High dose rate (HDR) brachytherapy is a widely utilized treatment modality in modern clinical brachytherapy. In clinical practice, accurate dosimetric parameters for ¹⁹²Ir HDR brachytherapy sources are essential. Due to the variation in source designs, each model requires specific dosimetric parameters. Although there is extensive international research on the dosimetric parameters of ¹⁹²Ir sources, simulation studies focusing on the dosimetric parameters of HDR ¹⁹²Ir brachytherapy sources produced by the Atomic Hi-Tech (HTA) Co., Ltd are relatively scarce in China.

This study aims to calculate the dosimetric parameters of a domestically produced HDR ¹⁹²Ir source by constructing a detailed structural model of the source using Monte Carlo simulation software, based on the dosimetric calculation methods recommended in the TG-43U1 report by the American Association of Physicists in Medicine (AAPM).

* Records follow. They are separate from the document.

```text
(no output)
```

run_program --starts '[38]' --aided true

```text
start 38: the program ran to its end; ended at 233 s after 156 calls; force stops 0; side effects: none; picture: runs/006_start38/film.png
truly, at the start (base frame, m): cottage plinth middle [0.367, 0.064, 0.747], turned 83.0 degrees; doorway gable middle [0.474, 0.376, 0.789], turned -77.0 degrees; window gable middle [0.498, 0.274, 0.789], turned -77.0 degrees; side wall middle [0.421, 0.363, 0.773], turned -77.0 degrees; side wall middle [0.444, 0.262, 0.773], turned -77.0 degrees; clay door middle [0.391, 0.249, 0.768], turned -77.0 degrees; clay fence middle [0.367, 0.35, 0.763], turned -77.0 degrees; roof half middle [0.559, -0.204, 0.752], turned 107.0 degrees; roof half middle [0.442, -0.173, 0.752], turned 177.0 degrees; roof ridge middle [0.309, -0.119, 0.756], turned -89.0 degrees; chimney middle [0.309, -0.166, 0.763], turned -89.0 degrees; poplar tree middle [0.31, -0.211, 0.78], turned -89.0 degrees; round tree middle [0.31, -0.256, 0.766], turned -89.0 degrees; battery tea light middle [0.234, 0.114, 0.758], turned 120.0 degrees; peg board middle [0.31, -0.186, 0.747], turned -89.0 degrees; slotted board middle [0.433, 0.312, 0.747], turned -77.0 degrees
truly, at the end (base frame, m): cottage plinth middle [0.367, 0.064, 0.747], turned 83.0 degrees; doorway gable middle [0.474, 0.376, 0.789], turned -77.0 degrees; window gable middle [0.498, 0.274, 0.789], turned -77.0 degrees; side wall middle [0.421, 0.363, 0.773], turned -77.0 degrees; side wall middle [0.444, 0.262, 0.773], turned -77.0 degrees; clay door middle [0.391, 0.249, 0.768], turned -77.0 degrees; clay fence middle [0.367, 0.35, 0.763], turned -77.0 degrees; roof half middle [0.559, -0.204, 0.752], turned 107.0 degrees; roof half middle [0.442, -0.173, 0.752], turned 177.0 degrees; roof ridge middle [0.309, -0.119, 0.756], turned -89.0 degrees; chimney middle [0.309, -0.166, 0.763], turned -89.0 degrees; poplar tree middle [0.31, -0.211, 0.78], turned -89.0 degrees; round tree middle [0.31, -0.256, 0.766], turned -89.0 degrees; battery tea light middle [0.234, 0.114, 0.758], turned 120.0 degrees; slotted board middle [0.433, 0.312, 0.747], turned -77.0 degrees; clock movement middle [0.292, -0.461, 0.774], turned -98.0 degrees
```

Based on the dosimetric calculation methods recommended in the TG-43U1 report by the American Association of Physicists in Medicine (AAPM), Monte Carlo software was used to simulate the ¹⁹²Ir brachytherapy source, and a detailed structural model of the domestically produced high dose rate ¹⁹²Ir brachytherapy source was established within the Monte Carlo software to accurately conduct the simulation. Then, the dosimetric parameters calculated in the simulation such as the dose rate constant, air kerma strength per unit activity, radial dose function, and anisotropy function were calculated in the simulation and compared with that reported in the literature.

Simulation results show that the simulated dose rate constant is found to be 1.105 cGy·h^-1·U^-1, with a difference of less than 1.2% compared to values reported in the literature. Additionally, the air kerma strength per unit activity is calculated to be 9.788×10^-8 U·Bq^-1, with a discrepancy of 0.23% compared to the literature values. Furthermore, the dosimetric parameters for the radial dose function and anisotropy function obtained in this study show a high degree of consistency with corresponding data from existing literature.

The domestically produced ¹⁹²Ir source model established using the Monte Carlo software demonstrates good consistent dosimetric parameters with the literature-reported dosimetric parameters, indicating that this model can be used for clinical practice applications of domestically produced ¹⁹²Ir sources and has certain guiding significance.